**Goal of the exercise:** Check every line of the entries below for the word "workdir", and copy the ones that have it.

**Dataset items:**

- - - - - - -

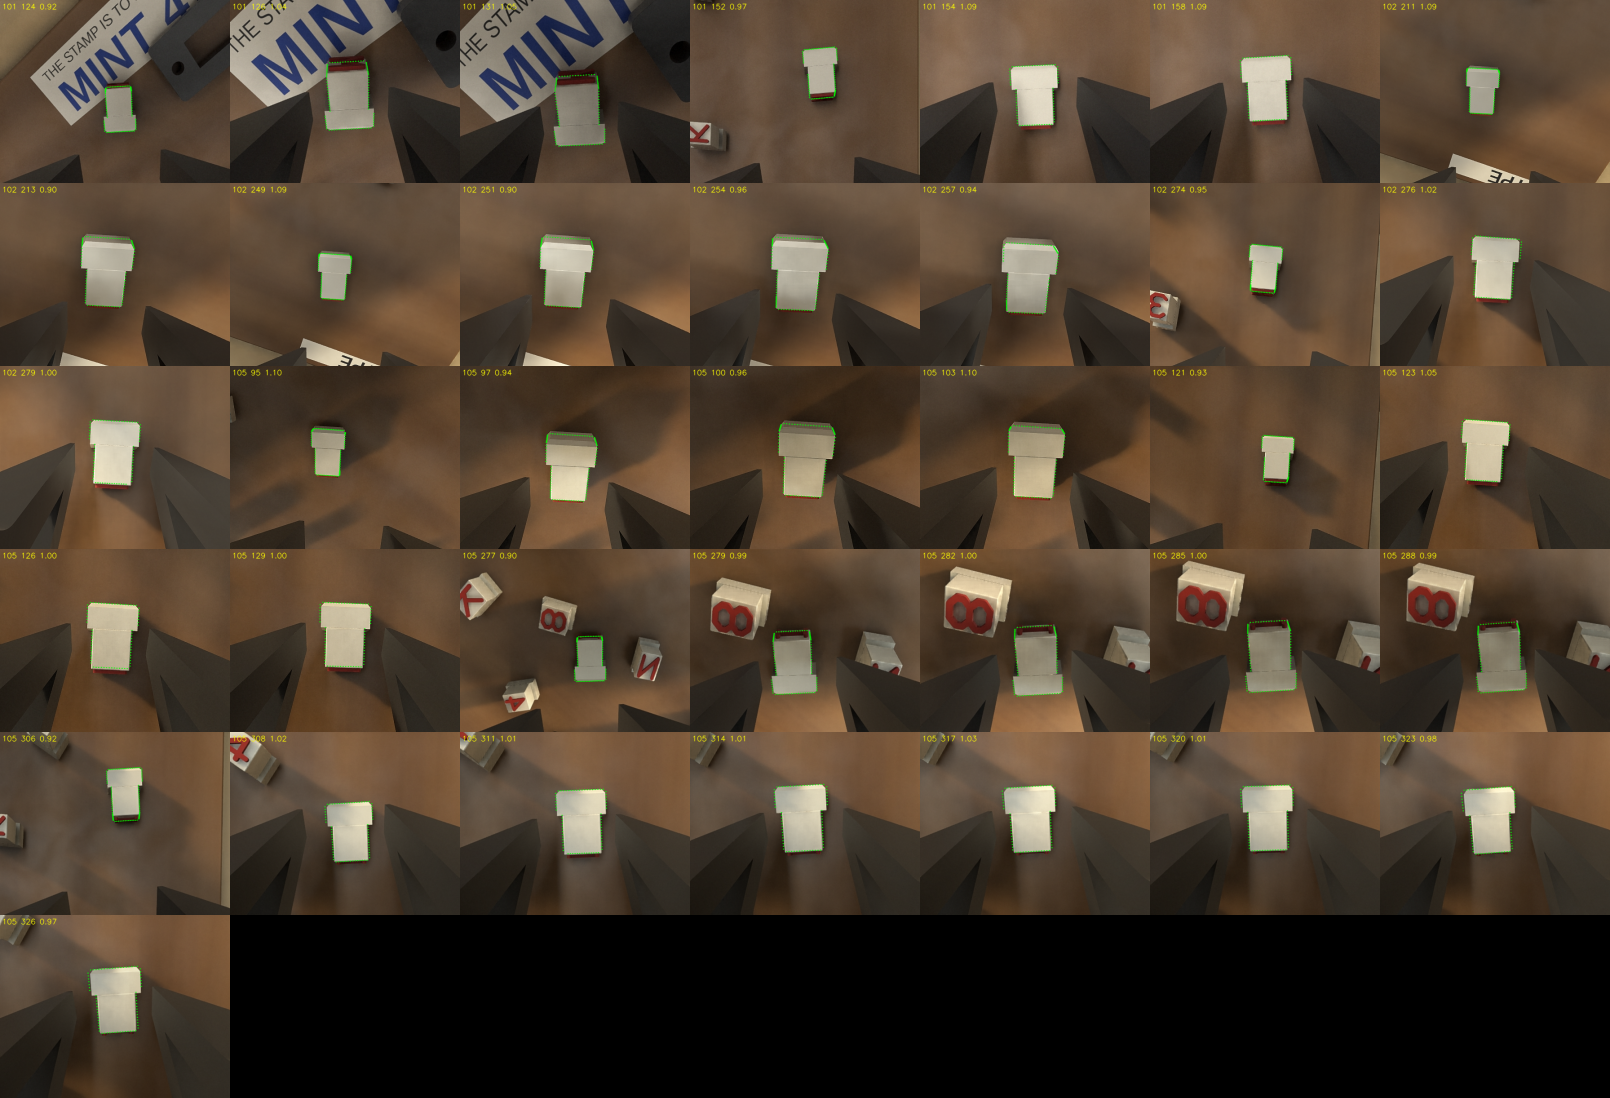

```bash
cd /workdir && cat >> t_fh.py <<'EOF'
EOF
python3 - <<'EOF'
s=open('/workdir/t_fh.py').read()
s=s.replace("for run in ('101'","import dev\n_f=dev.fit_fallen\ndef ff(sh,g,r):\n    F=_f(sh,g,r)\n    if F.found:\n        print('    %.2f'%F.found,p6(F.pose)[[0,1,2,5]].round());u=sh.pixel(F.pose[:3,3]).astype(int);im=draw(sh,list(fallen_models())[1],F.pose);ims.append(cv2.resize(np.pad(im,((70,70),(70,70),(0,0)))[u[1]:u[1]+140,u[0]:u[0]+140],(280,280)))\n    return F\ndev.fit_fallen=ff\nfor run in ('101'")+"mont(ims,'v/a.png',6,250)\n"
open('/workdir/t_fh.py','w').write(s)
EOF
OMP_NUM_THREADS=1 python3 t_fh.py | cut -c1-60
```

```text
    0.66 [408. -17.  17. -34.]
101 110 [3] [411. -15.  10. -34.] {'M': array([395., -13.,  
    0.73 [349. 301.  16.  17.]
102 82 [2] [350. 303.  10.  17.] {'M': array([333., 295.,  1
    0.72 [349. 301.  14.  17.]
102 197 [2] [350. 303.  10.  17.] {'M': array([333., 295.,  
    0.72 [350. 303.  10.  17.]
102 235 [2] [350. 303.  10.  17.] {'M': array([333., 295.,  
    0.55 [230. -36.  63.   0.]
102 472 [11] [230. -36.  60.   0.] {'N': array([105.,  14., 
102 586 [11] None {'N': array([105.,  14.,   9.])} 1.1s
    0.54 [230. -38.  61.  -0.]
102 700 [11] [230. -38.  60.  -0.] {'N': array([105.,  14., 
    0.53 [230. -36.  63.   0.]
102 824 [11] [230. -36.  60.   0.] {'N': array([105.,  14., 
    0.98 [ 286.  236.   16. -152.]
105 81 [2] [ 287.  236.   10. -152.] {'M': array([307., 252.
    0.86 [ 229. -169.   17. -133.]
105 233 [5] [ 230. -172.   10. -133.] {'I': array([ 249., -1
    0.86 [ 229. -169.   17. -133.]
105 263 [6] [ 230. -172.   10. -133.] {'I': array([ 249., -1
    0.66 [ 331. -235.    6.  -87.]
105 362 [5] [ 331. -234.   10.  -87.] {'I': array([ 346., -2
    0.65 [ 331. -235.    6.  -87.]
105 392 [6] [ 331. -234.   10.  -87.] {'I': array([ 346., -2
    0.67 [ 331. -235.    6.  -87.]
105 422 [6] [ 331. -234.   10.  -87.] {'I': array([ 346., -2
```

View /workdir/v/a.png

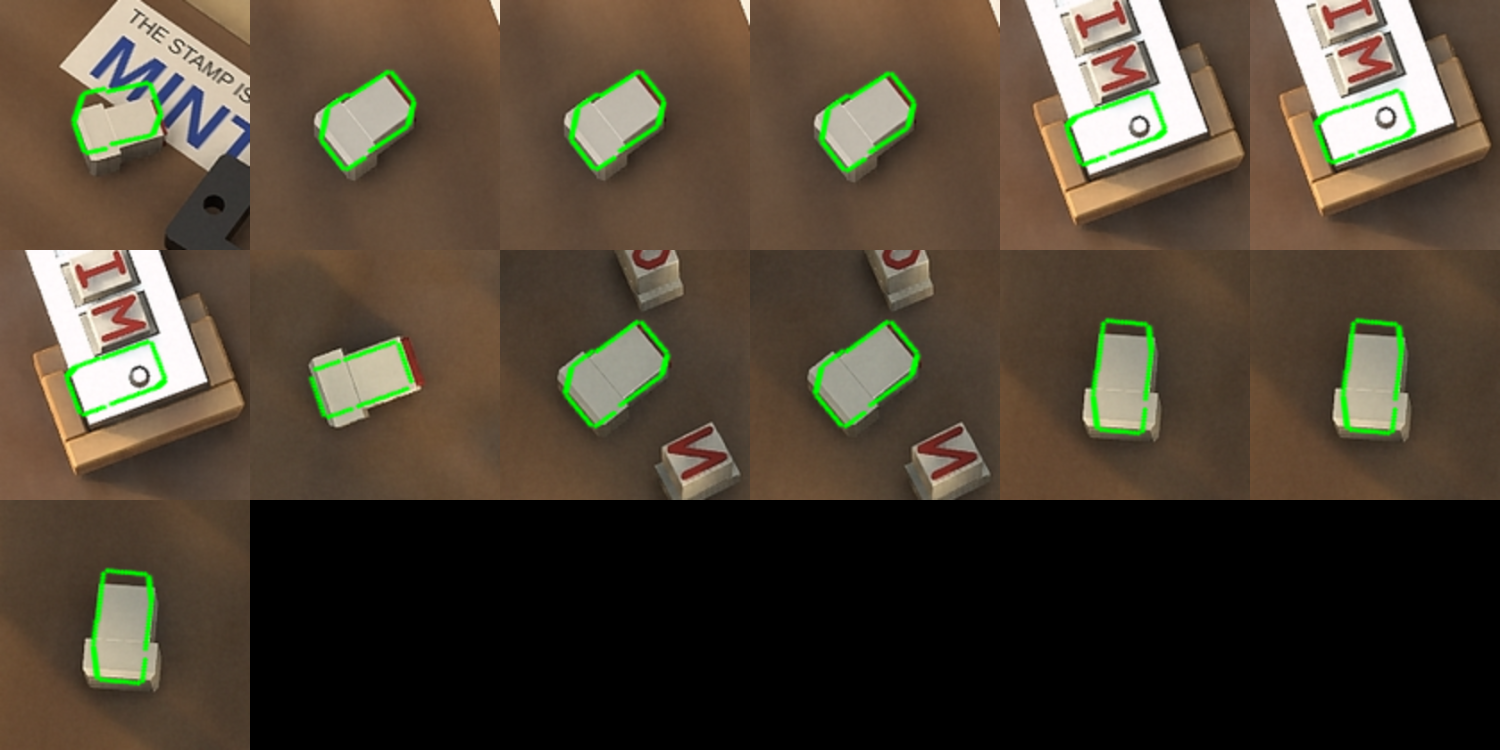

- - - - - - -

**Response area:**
cd /workdir && cat >> t_fh.py <<'EOF'
s=open('/workdir/t_fh.py').read()
open('/workdir/t_fh.py','w').write(s)
View /workdir/v/a.png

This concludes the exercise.